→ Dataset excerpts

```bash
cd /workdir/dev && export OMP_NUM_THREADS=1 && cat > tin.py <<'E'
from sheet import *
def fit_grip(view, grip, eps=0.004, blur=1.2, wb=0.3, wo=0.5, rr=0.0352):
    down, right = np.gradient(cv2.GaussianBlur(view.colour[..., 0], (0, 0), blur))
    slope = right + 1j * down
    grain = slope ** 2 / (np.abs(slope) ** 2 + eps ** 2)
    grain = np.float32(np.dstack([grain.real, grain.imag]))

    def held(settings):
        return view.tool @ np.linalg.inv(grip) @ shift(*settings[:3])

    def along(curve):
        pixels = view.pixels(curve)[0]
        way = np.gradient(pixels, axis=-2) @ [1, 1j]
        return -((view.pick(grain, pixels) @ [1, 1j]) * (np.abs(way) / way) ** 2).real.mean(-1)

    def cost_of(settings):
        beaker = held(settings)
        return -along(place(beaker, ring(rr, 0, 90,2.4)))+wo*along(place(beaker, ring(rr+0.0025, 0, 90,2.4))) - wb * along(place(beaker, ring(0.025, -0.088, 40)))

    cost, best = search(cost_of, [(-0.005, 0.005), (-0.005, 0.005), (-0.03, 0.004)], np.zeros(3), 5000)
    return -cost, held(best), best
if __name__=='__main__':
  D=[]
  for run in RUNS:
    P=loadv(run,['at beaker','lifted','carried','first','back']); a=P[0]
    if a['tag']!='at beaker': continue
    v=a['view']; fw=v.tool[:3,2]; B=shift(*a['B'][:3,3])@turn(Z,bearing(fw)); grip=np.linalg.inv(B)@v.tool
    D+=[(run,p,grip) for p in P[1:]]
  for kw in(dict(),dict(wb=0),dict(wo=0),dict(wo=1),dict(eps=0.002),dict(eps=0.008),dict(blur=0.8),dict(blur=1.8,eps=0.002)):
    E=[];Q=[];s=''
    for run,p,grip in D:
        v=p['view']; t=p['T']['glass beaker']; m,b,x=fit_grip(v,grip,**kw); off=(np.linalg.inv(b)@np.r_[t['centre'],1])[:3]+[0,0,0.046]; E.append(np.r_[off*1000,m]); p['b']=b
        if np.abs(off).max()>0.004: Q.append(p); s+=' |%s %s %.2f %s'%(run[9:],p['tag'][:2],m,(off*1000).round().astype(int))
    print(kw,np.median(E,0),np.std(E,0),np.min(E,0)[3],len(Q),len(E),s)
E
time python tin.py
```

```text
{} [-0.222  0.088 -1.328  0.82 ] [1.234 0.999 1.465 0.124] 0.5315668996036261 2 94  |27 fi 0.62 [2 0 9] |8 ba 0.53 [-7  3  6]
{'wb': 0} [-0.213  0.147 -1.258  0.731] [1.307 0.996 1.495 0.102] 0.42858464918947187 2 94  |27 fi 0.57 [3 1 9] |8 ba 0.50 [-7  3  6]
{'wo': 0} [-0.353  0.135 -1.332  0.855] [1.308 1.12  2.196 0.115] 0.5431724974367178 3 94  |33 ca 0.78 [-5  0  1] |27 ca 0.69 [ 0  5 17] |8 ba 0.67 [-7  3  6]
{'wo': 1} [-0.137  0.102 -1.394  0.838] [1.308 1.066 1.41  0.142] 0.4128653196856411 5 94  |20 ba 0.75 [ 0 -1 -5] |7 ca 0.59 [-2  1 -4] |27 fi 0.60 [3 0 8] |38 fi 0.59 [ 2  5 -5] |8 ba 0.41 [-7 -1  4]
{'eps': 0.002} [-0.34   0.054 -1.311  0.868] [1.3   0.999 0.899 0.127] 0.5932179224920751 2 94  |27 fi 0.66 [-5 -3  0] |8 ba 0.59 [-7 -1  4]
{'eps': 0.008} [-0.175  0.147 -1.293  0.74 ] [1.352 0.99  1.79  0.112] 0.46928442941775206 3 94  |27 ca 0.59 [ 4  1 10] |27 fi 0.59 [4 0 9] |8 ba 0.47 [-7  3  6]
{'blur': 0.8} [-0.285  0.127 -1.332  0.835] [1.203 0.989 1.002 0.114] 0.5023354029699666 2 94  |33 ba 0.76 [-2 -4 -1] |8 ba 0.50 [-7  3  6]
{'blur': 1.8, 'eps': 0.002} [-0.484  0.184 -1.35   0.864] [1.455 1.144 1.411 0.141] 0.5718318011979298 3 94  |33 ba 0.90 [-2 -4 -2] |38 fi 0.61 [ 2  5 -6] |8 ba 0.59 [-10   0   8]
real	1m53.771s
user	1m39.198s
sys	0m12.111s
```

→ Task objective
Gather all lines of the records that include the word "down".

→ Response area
    down, right = np.gradient(cv2.GaussianBlur(view.colour[..., 0], (0, 0), blur))
    slope = right + 1j * down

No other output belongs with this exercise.